Ans: set the original equation to zero it will give a time in hours and substitute that time into the first derivative.
It seems to me that your question contains the answers, or at least the means of calculating them. Why just you don't just follow those directions?
i just wanted to know if it is the correct way of going about with them, i forgot to put the (check) in the title.
a) To determine the growth rate of the bacteria population at each of the given times, we need to find the derivative of the population function p(t) with respect to time t.

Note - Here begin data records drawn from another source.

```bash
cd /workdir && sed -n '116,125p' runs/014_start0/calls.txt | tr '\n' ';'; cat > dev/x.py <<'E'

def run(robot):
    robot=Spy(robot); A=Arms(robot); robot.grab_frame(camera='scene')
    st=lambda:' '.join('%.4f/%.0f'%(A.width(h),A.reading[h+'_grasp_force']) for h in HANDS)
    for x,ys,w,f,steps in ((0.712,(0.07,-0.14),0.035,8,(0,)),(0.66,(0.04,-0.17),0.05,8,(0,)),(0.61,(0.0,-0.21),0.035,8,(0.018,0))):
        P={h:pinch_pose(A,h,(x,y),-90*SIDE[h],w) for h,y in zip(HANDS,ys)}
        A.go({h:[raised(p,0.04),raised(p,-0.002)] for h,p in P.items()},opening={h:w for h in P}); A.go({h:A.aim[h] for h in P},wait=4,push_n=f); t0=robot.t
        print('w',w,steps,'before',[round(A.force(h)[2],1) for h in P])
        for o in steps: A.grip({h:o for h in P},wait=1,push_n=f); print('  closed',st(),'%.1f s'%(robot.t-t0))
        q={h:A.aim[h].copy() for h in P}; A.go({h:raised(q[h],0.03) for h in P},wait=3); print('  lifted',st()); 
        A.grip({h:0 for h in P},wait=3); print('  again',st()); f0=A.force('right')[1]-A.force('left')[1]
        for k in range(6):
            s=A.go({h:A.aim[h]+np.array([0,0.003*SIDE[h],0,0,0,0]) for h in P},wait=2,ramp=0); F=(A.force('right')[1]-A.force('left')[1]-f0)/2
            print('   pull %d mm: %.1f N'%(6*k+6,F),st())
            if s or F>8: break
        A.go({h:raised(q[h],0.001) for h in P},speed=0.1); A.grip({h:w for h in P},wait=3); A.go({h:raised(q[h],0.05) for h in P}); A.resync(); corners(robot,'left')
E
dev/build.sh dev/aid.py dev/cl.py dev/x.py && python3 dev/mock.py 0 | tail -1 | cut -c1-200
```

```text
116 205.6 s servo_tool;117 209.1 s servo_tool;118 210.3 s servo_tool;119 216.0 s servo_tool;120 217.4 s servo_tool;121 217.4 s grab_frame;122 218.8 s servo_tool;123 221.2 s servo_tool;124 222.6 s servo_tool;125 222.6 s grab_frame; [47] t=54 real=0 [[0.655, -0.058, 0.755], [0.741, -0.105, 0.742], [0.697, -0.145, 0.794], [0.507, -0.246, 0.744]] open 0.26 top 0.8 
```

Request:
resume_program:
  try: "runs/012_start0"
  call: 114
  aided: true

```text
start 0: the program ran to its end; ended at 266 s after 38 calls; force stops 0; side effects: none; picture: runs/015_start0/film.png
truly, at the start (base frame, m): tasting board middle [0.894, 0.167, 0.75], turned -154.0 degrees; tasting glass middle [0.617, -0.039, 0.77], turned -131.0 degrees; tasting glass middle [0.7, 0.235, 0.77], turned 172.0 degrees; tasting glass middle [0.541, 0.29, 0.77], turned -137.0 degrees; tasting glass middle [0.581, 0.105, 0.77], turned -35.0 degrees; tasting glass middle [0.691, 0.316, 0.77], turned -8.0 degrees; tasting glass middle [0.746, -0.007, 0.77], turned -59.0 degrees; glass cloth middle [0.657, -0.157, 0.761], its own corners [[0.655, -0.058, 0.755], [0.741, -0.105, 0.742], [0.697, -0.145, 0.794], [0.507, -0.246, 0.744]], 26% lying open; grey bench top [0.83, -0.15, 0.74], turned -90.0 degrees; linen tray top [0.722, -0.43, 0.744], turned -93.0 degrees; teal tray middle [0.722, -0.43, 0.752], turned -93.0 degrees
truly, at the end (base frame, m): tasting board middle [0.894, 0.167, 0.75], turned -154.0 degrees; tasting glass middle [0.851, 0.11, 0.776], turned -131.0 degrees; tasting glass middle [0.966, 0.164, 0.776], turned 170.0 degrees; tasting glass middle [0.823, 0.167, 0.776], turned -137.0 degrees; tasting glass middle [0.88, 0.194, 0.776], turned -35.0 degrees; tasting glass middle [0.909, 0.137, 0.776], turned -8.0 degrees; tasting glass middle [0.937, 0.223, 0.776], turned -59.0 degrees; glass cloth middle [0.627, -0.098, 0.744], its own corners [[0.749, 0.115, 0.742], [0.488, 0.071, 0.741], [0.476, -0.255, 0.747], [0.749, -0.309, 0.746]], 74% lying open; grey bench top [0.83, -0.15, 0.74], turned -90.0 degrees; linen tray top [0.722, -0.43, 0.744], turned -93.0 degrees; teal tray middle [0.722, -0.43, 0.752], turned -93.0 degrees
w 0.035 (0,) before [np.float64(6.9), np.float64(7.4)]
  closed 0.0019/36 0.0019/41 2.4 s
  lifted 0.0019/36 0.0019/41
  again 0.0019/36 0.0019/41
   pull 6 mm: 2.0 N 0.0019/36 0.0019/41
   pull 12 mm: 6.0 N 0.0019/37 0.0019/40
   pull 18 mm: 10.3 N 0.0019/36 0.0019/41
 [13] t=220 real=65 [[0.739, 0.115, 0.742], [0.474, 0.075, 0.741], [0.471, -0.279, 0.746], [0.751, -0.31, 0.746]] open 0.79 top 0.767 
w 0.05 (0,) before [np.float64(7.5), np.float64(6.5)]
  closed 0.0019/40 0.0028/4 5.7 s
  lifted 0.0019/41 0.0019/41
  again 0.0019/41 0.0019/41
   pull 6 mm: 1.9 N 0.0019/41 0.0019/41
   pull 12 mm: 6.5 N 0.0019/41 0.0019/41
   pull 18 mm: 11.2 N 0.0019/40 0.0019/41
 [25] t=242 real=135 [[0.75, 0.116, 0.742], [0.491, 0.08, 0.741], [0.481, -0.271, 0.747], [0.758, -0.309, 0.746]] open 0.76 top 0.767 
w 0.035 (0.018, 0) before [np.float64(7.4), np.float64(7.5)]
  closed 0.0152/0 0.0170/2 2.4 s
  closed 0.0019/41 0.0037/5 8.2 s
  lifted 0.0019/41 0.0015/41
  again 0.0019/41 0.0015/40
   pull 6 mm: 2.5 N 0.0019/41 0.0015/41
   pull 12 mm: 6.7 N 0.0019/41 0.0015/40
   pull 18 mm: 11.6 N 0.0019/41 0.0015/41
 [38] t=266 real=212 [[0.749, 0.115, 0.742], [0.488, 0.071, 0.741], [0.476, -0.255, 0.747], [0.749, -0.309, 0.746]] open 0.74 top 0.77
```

Given p(t) = 200 + 20t - t^2, we can differentiate it using the power rule and the constant multiple rule:
p'(t) = d/dt (200 + 20t - t^2)
= 20 - 2t
i) To find the growth rate at 3 hours (t = 3), substitute t = 3 into the derivative:
p'(3) = 20 - 2(3)
= 20 - 6
= 14
Therefore, the growth rate of the bacteria population at 3 hours is 14 thousand bacteria per hour.
ii) To find the growth rate at 8 hours (t = 8), substitute t = 8 into the derivative:
p'(8) = 20 - 2(8)
= 20 - 16
= 4
Therefore, the growth rate of the bacteria population at 8 hours is 4 thousand bacteria per hour.
b) The negative growth rates indicate that the bacteria population is decreasing at those times. This implies that the bacteria colony is either dying off or experiencing a decline in its growth rate.
c) To find when the bacteria population stops growing, we need to find the time when the growth rate is zero. Set the first derivative equal to zero and solve for t:
20 - 2t = 0
-2t = -20
t = 10
The population stops growing at t = 10 hours. To find the population at this time, substitute t = 10 into the original equation:
p(10) = 200 + 20(10) - (10)^2
= 200 + 200 - 100
= 400
Therefore, at the time when the bacteria population stops growing (t = 10 hours), the population is 400,000 bacteria.
To determine the growth rate of the bacteria population at each of the given times, we first need to calculate the derivative of the population function. The derivative gives us the rate at which the population is changing with respect to time.
a) i) To find the growth rate at 3 hours (t = 3), we differentiate the function p(t)=200+20t-t^2 with respect to t.
So, p'(t) = 20 - 2t.
Substituting t = 3 into the derivative equation, we get:
p'(3) = 20 - 2(3)
= 20 - 6
= 14.
Therefore, at 3 hours, the growth rate of the bacteria population is 14 thousands per hour.
a) ii) Similarly, to find the growth rate at 8 hours (t = 8), we substitute t = 8 into the derivative equation:
p'(8) = 20 - 2(8)
= 20 - 16
= 4.
Therefore, at 8 hours, the growth rate of the bacteria population is 4 thousands per hour.
b) The implications of the negative growth rates we obtained in part a) indicate that the population of the bacteria is decreasing at those specific times. This means that the bacteria population is declining over time.
c) To find when the bacteria population stops growing, we need to set the derivative equal to zero and solve for t:
p'(t) = 20 - 2t = 0.
Solving the equation:
20 - 2t = 0
-2t = -20
t = 10.
So, when t = 10, the population stops growing. To find the population at this time, substitute t = 10 into the original population function:
p(10) = 200 + 20(10) - (10)^2
= 200 + 200 - 100
= 300.
Therefore, at t = 10 hours, the bacteria population stops growing and the population size is 300 thousand bacteria.